Decidi então criar essa sobremesa com notas brasileiras, um abraço da memória de minha infância, que acaricia o coração.
Trouxe da última viagem ao Brasil canjica, fubá e goiabada, embora haja uma história na alfândega de Amsterdam em relação à goiabada, que é uma narrativa para outro momento.
Há tempos acariciava o desejo de cozinhar a canjica. Desde meados do ano, quando salivava todas as vezes que espiava o Instagram e contemplava meus conterrâneos ostentando cumbucas de canjicas servidas em diferentes versões. E a nostalgia me tocou o ombro, dando um oi de saudade de quando estava grávida do meu primeiro filho, Francisco. E em pleno verão, minha mãe fazia canjica para saciar meus desejos de maternidade.
E meu anseio de criar um Crème Anglaise de Canjica para servir com as peras despertou minha imaginação.
Comecei recitar a poesia do Crème Anglaise. Deixei a canjica dançar no leite, acompanhada de canela e cravo. Quando a canjica rendeu seu esplendor, a harmonia foi transformada em pureza no liquidificador. Para o Crème Anglaise, ousadamente, reescrevi o poema original, com menos gemas e notas mais suaves de açúcar. Enquanto o creme repousava para adquirir a doçura, preparei o roteiro de Pâte Brisée e deixei descansar na geladeira. Despi as peras e retirei o coração.

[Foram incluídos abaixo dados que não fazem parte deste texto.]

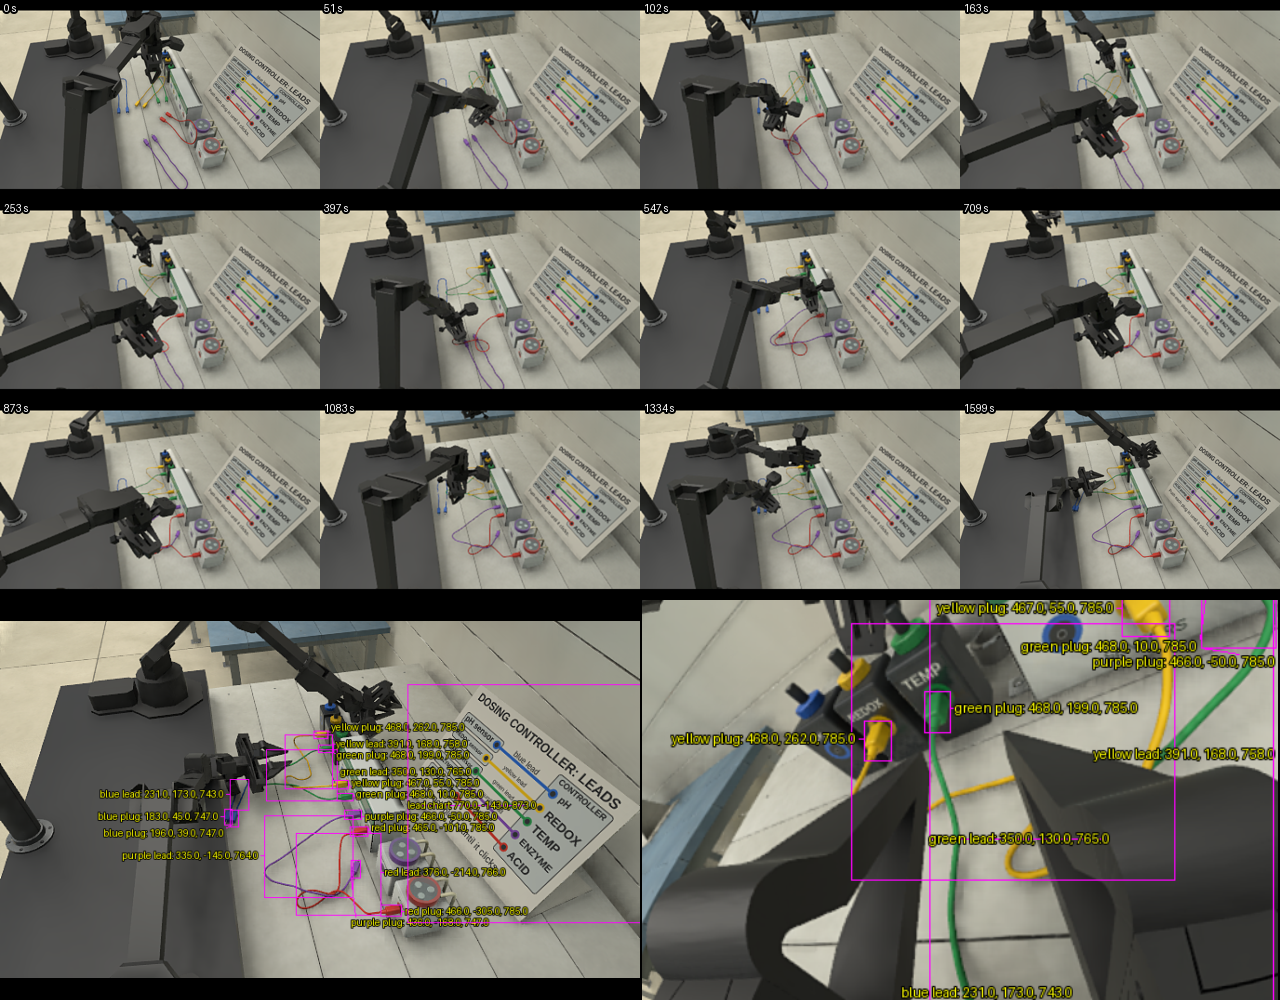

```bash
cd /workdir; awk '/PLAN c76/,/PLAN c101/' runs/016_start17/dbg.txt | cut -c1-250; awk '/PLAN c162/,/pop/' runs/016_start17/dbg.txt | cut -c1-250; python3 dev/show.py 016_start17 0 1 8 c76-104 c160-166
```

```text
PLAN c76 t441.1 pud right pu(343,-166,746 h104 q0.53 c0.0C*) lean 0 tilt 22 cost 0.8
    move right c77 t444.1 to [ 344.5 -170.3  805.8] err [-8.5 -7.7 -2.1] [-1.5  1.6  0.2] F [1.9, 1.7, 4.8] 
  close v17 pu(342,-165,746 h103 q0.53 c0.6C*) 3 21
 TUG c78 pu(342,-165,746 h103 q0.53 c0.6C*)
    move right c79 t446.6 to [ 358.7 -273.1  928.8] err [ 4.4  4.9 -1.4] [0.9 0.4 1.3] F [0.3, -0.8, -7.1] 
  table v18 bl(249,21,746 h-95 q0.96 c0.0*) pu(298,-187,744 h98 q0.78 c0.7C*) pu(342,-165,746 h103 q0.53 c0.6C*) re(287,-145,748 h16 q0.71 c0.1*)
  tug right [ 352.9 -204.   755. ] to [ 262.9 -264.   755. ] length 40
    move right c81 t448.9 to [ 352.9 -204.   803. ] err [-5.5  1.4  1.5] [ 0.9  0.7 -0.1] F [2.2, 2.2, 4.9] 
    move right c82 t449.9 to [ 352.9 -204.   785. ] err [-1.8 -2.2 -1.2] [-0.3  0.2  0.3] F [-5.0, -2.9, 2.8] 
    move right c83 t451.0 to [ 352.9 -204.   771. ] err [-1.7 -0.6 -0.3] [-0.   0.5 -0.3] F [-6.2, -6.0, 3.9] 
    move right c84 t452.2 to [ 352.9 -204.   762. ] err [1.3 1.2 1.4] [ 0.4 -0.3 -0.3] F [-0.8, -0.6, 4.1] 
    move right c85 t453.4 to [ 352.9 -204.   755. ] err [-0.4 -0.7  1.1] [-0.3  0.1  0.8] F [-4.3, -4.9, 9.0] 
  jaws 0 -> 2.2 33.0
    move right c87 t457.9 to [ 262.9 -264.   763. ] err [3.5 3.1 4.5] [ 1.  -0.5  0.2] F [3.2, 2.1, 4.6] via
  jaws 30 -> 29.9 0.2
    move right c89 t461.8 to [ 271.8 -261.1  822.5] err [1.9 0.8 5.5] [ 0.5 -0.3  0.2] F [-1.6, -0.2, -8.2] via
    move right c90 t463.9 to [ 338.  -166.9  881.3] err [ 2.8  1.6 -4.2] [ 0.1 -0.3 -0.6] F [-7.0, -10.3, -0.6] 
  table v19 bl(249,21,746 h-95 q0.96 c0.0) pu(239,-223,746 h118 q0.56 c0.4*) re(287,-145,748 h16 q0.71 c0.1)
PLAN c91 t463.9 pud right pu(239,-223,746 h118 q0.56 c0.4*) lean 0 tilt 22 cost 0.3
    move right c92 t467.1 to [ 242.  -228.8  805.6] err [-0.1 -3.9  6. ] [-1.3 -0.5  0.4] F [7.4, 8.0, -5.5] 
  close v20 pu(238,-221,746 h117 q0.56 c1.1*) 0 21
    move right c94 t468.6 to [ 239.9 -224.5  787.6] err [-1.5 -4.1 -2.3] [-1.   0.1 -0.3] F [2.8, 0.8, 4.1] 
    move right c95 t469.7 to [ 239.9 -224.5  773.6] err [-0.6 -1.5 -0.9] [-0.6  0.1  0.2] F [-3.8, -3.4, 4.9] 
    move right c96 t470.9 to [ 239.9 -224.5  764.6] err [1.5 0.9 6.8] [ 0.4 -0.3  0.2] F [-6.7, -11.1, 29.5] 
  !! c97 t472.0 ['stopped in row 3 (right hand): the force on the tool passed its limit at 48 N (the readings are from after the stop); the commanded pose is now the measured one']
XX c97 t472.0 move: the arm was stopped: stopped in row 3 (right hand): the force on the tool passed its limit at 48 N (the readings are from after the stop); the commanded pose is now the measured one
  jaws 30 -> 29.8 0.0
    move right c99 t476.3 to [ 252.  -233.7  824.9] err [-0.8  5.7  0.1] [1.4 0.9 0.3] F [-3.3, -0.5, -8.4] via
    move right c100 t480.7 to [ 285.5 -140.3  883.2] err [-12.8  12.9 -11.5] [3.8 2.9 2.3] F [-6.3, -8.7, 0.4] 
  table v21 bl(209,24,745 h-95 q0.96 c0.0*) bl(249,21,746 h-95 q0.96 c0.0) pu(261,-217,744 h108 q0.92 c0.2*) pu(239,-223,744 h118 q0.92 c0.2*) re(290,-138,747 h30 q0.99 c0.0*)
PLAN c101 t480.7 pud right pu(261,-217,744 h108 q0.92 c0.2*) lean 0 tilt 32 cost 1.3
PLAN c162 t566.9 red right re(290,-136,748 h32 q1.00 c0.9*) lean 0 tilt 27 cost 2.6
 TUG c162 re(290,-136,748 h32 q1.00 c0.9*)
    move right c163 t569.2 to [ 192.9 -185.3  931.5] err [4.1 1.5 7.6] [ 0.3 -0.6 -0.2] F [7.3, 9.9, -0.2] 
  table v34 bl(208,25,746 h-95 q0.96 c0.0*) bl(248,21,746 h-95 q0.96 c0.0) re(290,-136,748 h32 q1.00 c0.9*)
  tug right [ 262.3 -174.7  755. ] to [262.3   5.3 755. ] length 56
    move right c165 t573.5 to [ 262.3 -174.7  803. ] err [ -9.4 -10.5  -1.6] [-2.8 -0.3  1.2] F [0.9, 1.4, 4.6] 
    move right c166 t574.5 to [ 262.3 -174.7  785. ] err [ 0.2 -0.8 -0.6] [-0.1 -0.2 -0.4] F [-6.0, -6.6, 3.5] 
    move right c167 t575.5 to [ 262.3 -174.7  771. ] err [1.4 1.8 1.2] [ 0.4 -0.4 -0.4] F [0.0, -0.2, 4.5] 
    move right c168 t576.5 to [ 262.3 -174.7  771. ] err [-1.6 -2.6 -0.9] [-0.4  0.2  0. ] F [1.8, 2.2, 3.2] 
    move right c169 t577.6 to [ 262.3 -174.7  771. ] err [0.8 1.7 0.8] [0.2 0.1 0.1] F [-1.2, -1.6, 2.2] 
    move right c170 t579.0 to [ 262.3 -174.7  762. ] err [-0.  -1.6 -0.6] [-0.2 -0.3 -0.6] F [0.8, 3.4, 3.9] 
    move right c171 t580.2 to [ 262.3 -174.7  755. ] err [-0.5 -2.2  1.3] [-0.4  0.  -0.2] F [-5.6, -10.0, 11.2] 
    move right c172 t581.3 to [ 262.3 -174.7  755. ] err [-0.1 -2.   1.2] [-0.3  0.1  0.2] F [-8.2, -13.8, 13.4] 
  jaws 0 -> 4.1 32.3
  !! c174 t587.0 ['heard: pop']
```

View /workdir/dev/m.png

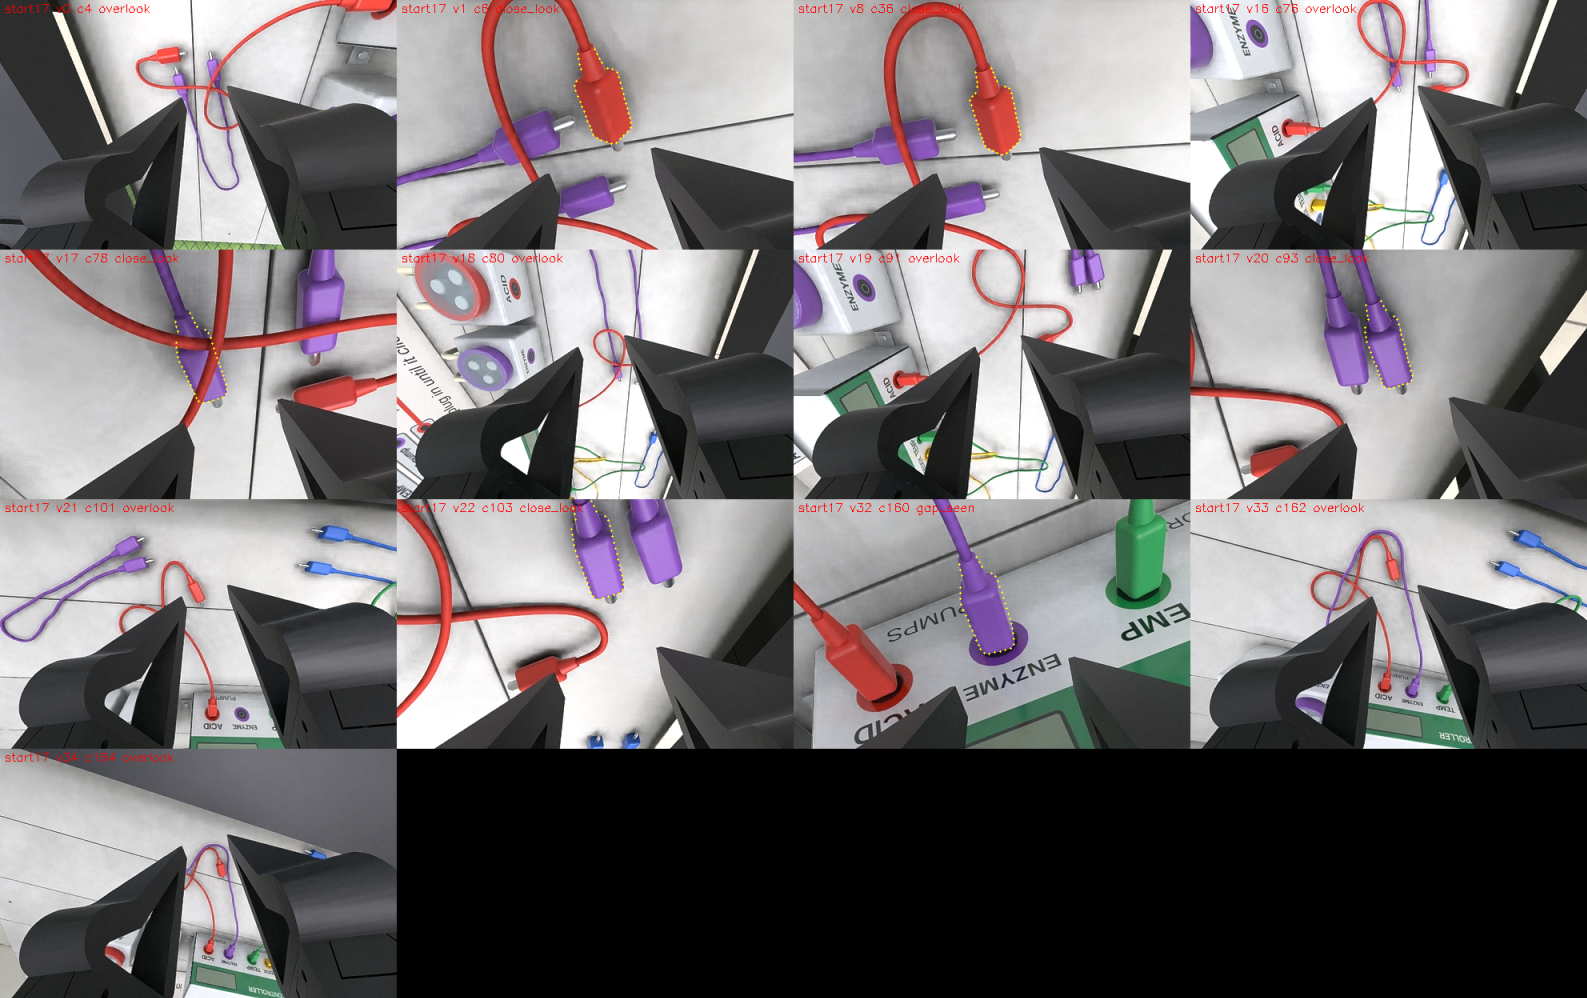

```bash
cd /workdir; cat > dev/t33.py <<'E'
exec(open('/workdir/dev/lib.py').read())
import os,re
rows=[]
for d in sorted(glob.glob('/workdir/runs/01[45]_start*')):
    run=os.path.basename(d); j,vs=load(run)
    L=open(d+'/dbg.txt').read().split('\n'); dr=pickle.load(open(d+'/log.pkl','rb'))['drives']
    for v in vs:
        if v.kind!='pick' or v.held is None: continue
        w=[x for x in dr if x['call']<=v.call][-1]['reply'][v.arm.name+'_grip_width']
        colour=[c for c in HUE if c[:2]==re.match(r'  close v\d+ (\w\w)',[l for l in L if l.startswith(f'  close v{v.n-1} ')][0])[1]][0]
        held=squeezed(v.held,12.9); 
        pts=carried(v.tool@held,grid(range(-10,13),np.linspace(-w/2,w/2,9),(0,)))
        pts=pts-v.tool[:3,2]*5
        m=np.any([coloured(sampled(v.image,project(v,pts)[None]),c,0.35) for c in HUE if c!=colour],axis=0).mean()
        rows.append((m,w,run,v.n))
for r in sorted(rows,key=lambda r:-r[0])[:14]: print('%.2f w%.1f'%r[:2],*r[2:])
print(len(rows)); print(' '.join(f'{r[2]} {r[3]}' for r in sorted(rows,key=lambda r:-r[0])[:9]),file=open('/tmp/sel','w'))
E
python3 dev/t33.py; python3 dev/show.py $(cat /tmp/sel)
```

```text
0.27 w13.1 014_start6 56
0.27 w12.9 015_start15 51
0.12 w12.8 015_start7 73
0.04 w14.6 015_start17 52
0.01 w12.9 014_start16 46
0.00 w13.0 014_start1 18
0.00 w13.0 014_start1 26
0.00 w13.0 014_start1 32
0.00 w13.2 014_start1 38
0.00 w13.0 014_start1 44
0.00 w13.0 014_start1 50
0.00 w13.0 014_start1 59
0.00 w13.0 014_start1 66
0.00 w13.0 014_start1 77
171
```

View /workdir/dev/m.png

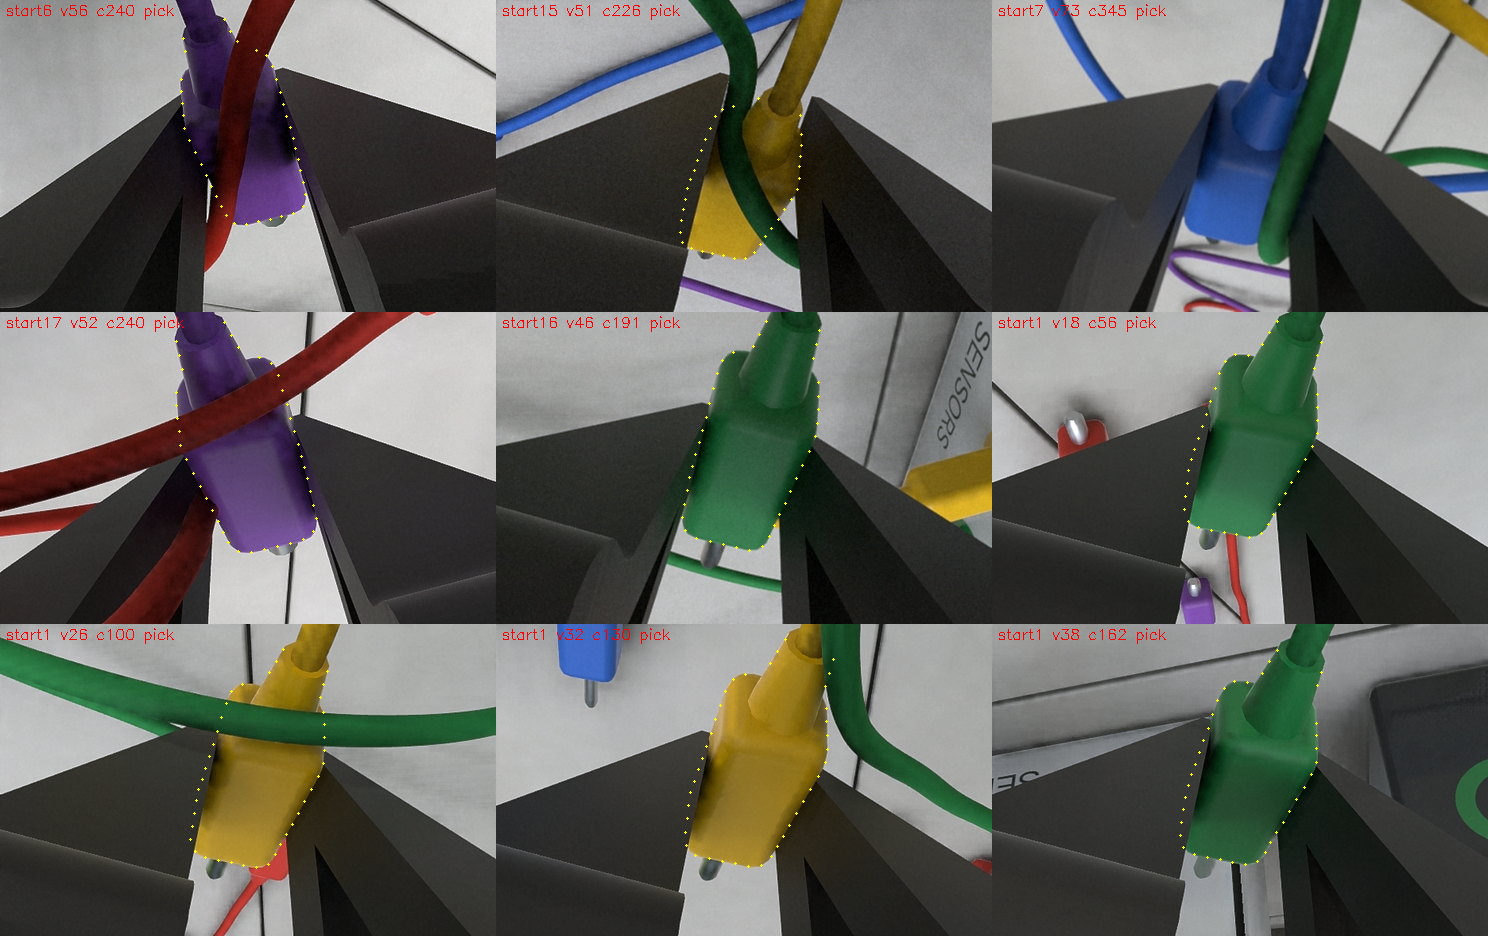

A Pâte Brisée, vestida finamente, tornou-se fitas de sabor, cerca de 1,5 cm de largura, e círculos de massa surgiram para servir de palco. As peras dançaram sobre os pequenos discos de massa, seus corações recheados com um toque de mel de lavanda. Em seguida, as fitas de massa enlaçaram as peras, começando pelo ápice. A água, delicadamente, com a ajuda de um pincel, uniu a elegância da massa à pera. Um toque de água, espalhado com o pincel, guiou o cristal de açúcar a seu devido lugar. E assim, as delícias foram dançar, por cerca de trinta minutos no forno.
Para o grand finale, Crème Anglaise de Canjica escorrendo generosamente!
Peras Assadas com Crème Anglaise de Canjica
Ingredientes
3 peras (usei a Willians, por serem mais duras e com leve acidez, e quando cozidas, não se desmancham facilmente)
6 colheres de chá de mel
açúcar cristal
Pate Briséé
75 gr manteiga sem sal fria
6 gr açúcar cristal
2 gr sal
125 gr farinha
1 ovo
1 colher sopa água gelada
Despeje em uma bancada a farinha, o sal e a manteiga. Com as pontas dos dedos dissolva a manteiga, fazendo o que o franceses chamam de sabler. A mistura deve ficar com a textura de uma farofinha, ou areia molhada. Bata a gema com um pouquinho de água. Abra um buraco no meio da farinha com os dedos e adicione a mistura de gema e água. Misture tudo até obter uma massa homogênea. Talvez você precise colocar mais água, vá fazendo isso aos poucos já que conforme a manteiga derrete com o calor das mãos a massa vai tomando forma.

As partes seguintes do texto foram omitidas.